Я встал и заглянул ей в глаза.

— Глория, где эта женщина? Может, ее уже нет на свете? Где ее коттедж? Быстро!

Ее глаза округлились, но она тотчас ответила:

— Почти наискосок от нашего. Он виден с крыльца.

Она показала, где находится коттедж Евы, и я бросился бежать. Пробегая мимо «кадиллака», я махнул рукой Марии, чтобы она следовала за мной. Не оборачиваясь, я пересек зеленый газон. До коттеджа было примерно сто ярдов.

Так оно и случилось. Даже на таком расстоянии я увидел, мужскую фигуру: человек вышел из коттеджа и поспешил к черному «линкольну». Он сел в машину, она рванула с места и помчалась по дороге — неизвестно куда.

Я не останавливался, даже побежал быстрее. Но я уже знал, что опоздал. 

 15

До коттеджа оставалось футов пятьдесят. Мне было больно дышать, пот катил градом — не только от быстрого бега, но и от охватившего меня возбуждения, и от страха за Еву.

Я был убежден, что найду ее труп. И это убеждение превратилось у меня почти в знание. Одному богу известно, что молодчики Торелли могут с ней сделать, если она еще жива. Или уже сделали.

Я пробежал последние несколько футов, взлетел на крыльцо и толкнул дверь.

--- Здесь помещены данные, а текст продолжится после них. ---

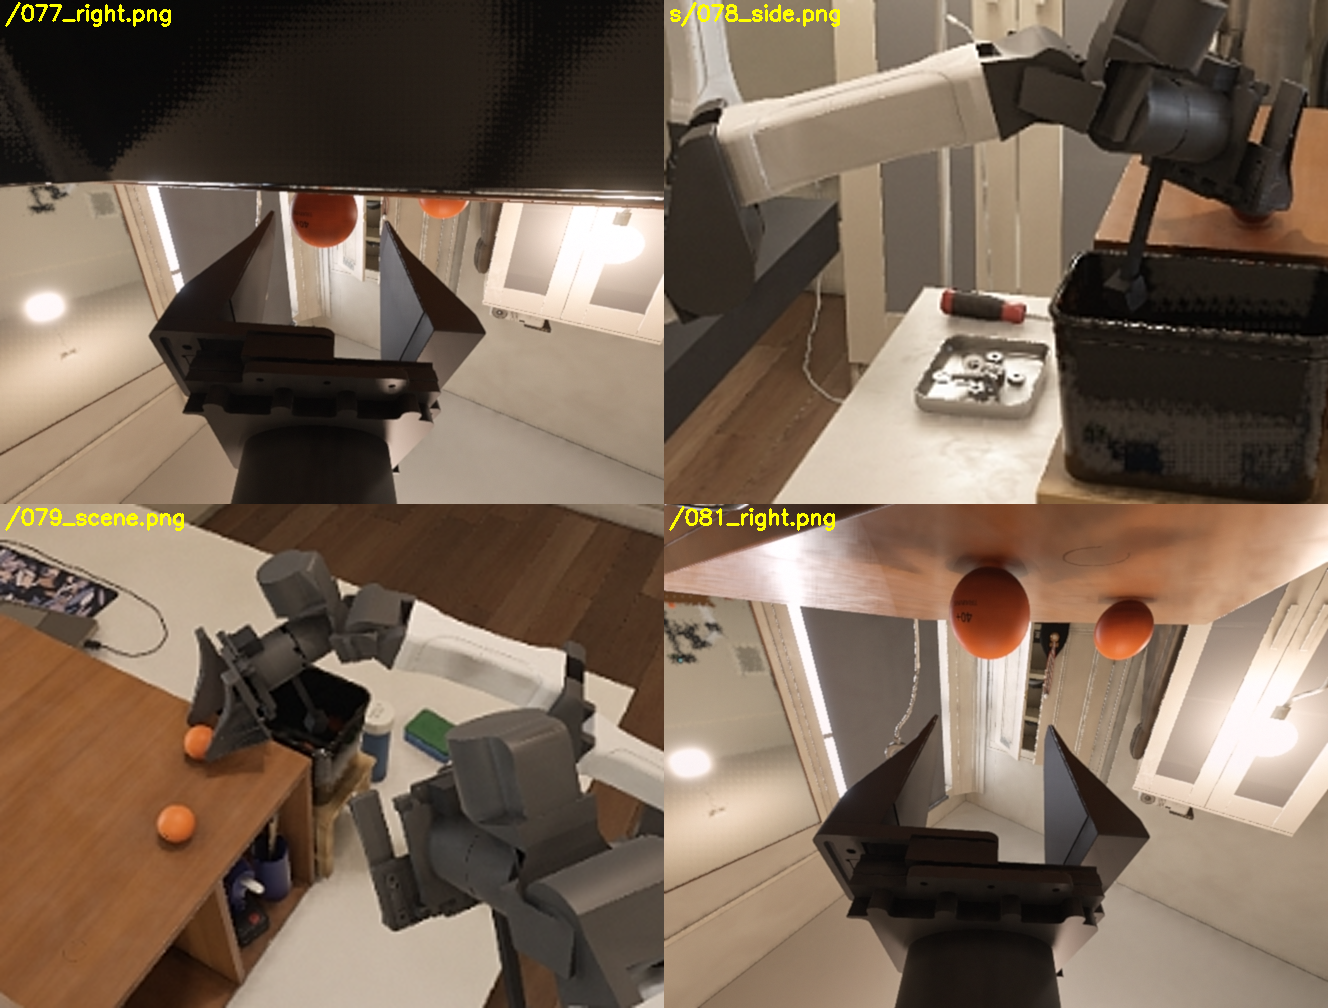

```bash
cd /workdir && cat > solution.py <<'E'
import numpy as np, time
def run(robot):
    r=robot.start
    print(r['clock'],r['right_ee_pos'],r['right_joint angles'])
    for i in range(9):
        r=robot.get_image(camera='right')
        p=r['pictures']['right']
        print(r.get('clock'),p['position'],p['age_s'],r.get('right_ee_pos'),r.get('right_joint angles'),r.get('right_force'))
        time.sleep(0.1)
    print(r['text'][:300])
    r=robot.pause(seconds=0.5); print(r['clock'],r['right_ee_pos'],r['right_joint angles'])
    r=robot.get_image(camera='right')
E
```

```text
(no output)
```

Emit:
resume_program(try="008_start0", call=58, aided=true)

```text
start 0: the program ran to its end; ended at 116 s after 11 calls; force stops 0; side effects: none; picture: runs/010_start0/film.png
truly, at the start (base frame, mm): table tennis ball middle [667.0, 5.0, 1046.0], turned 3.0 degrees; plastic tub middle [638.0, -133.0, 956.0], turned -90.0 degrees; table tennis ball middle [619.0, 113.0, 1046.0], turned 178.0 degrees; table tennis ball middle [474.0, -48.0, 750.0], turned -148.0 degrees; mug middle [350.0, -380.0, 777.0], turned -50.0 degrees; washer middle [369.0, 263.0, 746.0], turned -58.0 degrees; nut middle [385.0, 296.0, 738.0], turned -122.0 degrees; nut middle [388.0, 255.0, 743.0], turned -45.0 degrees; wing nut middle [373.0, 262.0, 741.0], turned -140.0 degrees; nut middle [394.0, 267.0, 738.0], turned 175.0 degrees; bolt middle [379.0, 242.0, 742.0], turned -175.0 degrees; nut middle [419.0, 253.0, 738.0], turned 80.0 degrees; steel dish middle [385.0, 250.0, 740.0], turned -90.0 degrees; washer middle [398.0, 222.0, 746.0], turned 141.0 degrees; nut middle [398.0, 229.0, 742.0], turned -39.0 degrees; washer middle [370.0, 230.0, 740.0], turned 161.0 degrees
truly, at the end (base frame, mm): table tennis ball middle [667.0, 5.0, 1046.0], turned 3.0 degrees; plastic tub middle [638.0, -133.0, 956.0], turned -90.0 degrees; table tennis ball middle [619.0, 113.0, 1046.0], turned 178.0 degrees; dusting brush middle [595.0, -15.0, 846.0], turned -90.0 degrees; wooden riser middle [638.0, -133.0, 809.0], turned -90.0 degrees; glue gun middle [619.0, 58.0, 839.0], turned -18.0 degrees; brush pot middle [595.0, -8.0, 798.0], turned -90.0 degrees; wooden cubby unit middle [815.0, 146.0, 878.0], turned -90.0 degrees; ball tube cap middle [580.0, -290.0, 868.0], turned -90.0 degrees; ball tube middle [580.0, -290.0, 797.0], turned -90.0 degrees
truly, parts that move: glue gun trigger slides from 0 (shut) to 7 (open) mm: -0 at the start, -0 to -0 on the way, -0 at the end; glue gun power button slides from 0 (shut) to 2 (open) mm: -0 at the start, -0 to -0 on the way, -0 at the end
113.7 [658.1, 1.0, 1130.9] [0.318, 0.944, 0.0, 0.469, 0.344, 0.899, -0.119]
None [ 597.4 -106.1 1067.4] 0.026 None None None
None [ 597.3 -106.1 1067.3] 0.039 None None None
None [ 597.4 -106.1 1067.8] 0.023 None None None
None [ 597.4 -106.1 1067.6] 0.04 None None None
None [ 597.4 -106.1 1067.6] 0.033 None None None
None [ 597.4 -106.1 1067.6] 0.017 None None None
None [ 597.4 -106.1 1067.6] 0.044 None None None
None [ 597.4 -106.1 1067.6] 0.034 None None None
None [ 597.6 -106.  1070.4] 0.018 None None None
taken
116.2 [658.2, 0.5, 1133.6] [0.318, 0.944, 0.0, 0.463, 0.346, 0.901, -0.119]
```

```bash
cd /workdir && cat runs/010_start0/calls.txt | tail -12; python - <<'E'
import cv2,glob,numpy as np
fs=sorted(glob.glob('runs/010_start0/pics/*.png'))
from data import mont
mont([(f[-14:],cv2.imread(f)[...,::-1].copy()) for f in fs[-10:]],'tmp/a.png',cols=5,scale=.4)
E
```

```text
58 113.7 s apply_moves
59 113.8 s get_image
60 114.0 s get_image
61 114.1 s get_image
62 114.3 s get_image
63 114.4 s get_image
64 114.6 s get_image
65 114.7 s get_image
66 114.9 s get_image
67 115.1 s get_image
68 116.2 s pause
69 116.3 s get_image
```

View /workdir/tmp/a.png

Она распахнулась, и я чуть не упал.

Комната была почти точной копией комнаты Глории, и в ней никого не было. Оглядевшись, я сначала ничего не заметил, но потом, через открытую дверь, увидел во второй комнате пляшущие тени, которые то вытягивались вверх, то опадали, исчезая. Я бросился туда и чуть не угодил в огонь.

Я резко отвернулся, охваченный ужасом, не желая видеть того, что предстало моему взору. На кровати лежала Ева, и я знал, помимо всякой логики или доказательств, что она мертва. Когда я увидел пламя, то подумал, что коттедж подожгли. Но теперь другие органы чувств сказали мне, что этот огонь имел другое назначение. Воздух и мою глотку наполнял запах горелой плоти. Настолько густой и сильный, что я почти ощущал его на вкус.

Пламя вырывалось из большого ведра, стоящего у подножия кровати, и жадно облизывало почерневшие ступни, связанные проволокой и выступавшие над ведром. Ева Уилсон лежала на кровати, руки ее, закинутые над головой, были привязаны к изголовью.

Я увидел все в первый же момент, как только ворвался в комнату: прелестное тело Евы, изогнувшееся на кровати, следы ожогов на белой коже, спутанные оранжевые волосы, кляп, засунутый в рот. Увидел все детали с необыкновенной четкостью, хотя у меня мурашки по коже побежали и к горлу подступила тошнота. Я увидел, как кляп исказил линии ее красивого рта, увидел размазанную по щеке губную помаду, багровые отметины на запястьях в тех местах, где она содрала кожу, видимо, стараясь вырваться из пут.

Я шагнул ближе и ногой отшвырнул ведро к стене, понимая, что это бесполезный жест, внезапная реакция, вызванная отвращением и ужасом. Но я не мог вынести вида пламени, обжигавшего человеческую плоть, даже если Ева мертва.

И вдруг она пошевелилась!

Я уставился на нее, не вполне даже понимая, что случилось. Потом, потрясенный, бросился к ней. Она снова пошевелилась, сделав едва заметное движение головой, кляп чуть сдвинулся, как будто ее мучитель небрежно или поспешно всунул его между ее накрашенными губами после того, как она сказала то, что ему было нужно. А в том, что она сказала это, можно было не сомневаться.

Я вынул кляп изо рта и увидел, что ее глаза медленно раскрылись. Это было так же страшно, как если бы вдруг пошевелилась и открыла глаза мумия. Длинные, загнутые кверху ресницы задрожали, веки затрепетали и поднялись, и большие глаза устремились на меня. В их синей глубине сосредоточились вся боль и весь ужас мира. Потом шевельнулись губы, наружу вырвались звуки— не слова, а только звуки, страшные, уродливые, жалкие, пронзавшие меня, словно кинжалы.